While a jinxed Robert Durst awaits various legal trials and tribulations, a 10-year-old episode can be revealed about an apartment in Houston that he and wife, investment broker Debrah Lee Charatan, bought and made money on — without ever moving in.

In March 2005, Craig Nassi of BCN Development was in the throes of developing and selling more than 250 condominiums in an exclusive 32-story luxury tower at 3333 Allen Parkway in Houston that is favored by prominent residents and sports stars.

With floor-to-ceiling windows, the dramatic Royalton at River Oaks has a concierge, valet, fitness center, wine room, infinity pool, board room and private theatre.

The sales department received a call from Charatan in New York City, who wanted to buy a half-million-dollar 19th floor unit, sight unseen.

As it was “weird” for someone to not even visit the property, Nassi spoke to Charatan, who insisted on buying the pied à terre for herself. Documents were signed and the deal was completed through overnight services.

Not too long after, news crews staked out the tower and told the building’s staff that Durst was moving in. He was being paroled from prison after pleading guilty and spending several years locked up for two counts of bond jumping and evidence tampering.

He had already been acquitted in the death and dismemberment of his Galveston, Texas, neighbor, Morris Black.

“I told my staff to get extra security and that we were locking down the building so that no one could come in if they did not live here,” recalled Nassi. He also warned security to be on the lookout for a man disguised as a woman, as Durst was a known crossdresser.

Durst showed up at the building with his movers but the forewarned staff barred the doors and wouldn’t let him move in.

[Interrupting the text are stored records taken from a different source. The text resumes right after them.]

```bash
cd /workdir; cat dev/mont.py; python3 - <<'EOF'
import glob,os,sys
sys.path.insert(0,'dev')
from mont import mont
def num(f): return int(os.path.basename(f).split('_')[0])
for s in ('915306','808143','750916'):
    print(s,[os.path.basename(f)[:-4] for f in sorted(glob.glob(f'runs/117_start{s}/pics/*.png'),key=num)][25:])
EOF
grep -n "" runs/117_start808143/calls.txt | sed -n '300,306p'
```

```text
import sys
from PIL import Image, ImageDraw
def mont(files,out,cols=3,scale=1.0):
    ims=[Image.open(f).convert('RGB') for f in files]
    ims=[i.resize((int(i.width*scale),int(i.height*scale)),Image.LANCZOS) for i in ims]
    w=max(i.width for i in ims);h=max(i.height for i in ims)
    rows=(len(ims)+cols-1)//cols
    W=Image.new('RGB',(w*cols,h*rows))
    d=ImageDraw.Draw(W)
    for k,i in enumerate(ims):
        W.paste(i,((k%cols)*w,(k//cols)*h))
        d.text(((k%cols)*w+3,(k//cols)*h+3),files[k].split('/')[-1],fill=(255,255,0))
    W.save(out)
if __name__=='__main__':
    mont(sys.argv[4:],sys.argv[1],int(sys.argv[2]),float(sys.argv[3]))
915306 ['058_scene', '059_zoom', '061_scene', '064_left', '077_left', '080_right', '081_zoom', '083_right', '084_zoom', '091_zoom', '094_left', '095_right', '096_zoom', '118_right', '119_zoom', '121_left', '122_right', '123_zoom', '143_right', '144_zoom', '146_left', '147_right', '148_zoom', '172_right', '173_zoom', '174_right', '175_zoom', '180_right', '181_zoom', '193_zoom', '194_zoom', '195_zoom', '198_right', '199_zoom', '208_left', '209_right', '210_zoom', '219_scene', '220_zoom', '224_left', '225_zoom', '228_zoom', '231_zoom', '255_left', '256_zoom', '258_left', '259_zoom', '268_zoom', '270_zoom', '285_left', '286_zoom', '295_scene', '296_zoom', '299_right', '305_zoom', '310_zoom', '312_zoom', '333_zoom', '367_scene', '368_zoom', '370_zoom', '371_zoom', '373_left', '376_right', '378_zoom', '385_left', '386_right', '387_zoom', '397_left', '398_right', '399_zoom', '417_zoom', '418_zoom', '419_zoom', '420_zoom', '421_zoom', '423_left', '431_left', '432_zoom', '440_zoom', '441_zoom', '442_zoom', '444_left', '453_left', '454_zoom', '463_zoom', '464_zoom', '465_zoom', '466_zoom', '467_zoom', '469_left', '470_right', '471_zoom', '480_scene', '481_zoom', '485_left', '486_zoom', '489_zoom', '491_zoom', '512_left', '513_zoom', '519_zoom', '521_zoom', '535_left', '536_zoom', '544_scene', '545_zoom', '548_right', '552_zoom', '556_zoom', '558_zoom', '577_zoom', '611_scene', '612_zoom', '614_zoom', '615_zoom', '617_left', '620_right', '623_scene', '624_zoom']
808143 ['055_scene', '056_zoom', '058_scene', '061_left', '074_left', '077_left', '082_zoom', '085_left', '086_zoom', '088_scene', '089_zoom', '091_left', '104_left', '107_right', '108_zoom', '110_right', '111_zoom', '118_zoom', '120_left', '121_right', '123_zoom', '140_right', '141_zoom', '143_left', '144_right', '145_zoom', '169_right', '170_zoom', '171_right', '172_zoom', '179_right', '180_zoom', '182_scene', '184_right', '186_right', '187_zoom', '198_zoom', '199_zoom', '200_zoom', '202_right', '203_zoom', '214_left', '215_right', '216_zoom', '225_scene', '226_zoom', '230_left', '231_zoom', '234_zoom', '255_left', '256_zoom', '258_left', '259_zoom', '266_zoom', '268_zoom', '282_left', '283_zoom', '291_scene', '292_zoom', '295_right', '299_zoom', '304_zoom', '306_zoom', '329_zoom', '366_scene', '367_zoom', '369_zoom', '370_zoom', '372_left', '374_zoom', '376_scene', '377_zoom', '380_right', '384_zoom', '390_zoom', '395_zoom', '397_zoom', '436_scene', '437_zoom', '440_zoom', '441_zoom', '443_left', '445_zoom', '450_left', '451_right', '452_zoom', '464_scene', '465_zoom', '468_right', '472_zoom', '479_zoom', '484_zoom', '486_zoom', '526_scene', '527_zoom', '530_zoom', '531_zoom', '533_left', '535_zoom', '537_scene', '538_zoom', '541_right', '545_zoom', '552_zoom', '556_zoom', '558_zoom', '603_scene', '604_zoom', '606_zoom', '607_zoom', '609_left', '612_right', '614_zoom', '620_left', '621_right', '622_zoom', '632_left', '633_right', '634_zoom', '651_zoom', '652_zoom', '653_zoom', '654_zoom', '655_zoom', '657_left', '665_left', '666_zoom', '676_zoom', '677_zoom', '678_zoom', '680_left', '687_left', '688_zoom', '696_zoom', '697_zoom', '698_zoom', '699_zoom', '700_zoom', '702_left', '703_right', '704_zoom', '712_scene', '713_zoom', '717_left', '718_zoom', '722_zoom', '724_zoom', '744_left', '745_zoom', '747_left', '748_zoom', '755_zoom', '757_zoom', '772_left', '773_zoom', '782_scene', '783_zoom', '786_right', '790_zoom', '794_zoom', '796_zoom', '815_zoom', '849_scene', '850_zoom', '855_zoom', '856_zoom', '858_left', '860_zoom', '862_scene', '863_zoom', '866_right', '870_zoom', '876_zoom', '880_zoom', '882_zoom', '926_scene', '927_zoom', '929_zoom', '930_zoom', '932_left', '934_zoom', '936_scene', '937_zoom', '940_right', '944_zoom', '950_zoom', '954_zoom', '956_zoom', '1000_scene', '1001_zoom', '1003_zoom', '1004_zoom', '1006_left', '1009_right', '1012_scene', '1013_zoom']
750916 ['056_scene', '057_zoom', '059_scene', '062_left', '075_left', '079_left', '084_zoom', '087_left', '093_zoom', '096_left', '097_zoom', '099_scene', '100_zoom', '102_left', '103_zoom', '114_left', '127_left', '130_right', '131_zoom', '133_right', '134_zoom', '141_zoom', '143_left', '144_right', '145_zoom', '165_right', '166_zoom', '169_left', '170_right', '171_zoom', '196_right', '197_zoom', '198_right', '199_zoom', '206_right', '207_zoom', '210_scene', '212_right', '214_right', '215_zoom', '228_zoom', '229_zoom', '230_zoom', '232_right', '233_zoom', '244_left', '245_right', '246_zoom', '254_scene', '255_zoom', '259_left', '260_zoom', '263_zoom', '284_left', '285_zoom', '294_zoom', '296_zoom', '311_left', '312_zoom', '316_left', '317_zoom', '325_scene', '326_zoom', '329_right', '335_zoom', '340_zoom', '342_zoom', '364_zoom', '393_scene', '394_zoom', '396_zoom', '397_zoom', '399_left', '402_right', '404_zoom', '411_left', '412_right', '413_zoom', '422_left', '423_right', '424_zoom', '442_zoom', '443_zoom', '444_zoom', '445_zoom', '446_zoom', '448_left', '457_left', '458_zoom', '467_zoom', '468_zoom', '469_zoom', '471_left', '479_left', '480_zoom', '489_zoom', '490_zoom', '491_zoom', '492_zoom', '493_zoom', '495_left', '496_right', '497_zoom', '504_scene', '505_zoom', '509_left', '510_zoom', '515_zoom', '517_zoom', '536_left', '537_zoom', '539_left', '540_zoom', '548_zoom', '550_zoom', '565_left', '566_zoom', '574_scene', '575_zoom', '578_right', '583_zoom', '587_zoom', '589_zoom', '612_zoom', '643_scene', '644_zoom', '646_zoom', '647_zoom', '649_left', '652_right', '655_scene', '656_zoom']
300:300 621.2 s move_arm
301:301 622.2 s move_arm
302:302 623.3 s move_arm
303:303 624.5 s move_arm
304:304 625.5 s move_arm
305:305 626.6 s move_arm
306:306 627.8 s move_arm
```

“I called up Debrah and said, ‘What is going on? You are switching occupants,’ ” recalled Nassi. “I had a fight with her, and she was aggressive. She said, ‘You can’t discriminate,’ `He’s not a bad person’ and `He’s a nice person.’

“And I said, ‘You don’t understand, we are trying to sell 200 units and if people get wind he is living here, we will never sell another unit,’ ” Nassi added.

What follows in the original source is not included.